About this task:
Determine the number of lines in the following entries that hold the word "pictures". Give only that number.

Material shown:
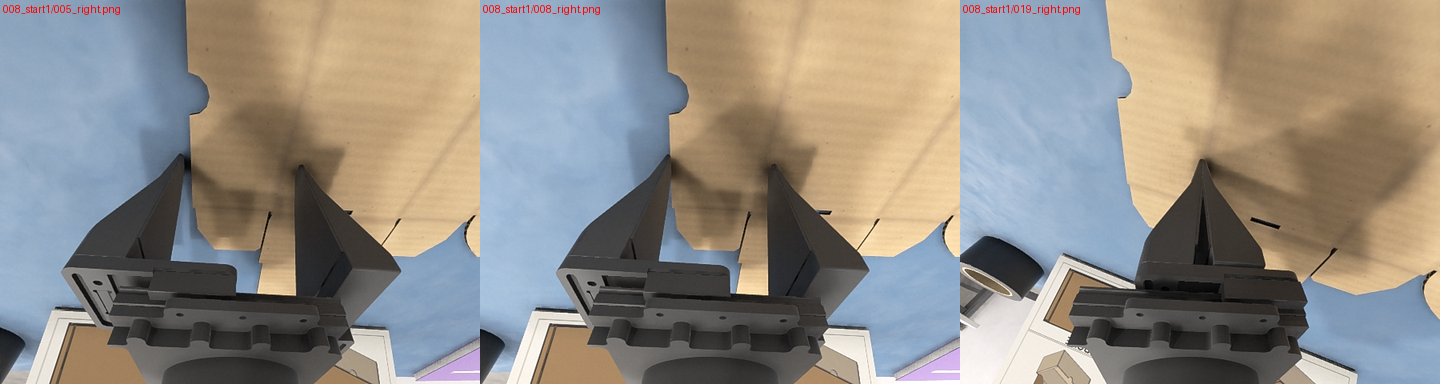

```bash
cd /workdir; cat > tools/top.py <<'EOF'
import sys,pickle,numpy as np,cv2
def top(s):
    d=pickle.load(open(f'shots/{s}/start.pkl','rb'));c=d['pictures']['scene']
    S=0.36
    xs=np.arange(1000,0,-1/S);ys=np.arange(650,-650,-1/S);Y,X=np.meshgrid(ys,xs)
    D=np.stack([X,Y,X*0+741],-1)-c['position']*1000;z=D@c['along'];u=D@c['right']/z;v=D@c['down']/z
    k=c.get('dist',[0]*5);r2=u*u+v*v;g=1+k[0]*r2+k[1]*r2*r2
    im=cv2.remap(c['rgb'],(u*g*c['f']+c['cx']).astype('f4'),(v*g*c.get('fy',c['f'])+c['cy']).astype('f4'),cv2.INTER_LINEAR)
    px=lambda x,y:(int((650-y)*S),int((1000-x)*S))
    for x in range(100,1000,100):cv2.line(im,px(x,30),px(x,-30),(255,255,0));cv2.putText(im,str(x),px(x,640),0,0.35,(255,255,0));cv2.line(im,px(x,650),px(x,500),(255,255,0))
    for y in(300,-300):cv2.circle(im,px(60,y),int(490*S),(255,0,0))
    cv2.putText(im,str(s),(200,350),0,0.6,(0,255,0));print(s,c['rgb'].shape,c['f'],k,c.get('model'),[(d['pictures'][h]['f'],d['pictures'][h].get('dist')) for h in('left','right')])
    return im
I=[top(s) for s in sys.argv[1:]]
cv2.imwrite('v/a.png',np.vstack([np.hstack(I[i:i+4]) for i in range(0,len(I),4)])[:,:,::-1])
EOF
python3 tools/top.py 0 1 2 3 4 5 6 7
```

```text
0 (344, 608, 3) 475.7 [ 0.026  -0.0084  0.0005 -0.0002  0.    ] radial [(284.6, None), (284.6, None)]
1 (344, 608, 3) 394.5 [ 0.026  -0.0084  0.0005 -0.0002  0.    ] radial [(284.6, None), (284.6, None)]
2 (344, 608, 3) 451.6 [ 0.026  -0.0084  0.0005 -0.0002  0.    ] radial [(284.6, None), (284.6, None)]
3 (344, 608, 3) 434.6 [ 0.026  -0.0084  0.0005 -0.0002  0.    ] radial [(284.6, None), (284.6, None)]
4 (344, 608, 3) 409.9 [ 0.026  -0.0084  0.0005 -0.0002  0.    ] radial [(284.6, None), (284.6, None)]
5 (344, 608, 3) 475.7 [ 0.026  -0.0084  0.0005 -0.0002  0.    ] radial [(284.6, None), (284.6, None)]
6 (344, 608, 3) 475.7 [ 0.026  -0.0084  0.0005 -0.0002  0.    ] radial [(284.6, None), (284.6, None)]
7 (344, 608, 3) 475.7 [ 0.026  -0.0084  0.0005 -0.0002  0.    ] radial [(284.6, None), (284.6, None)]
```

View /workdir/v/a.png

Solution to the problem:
2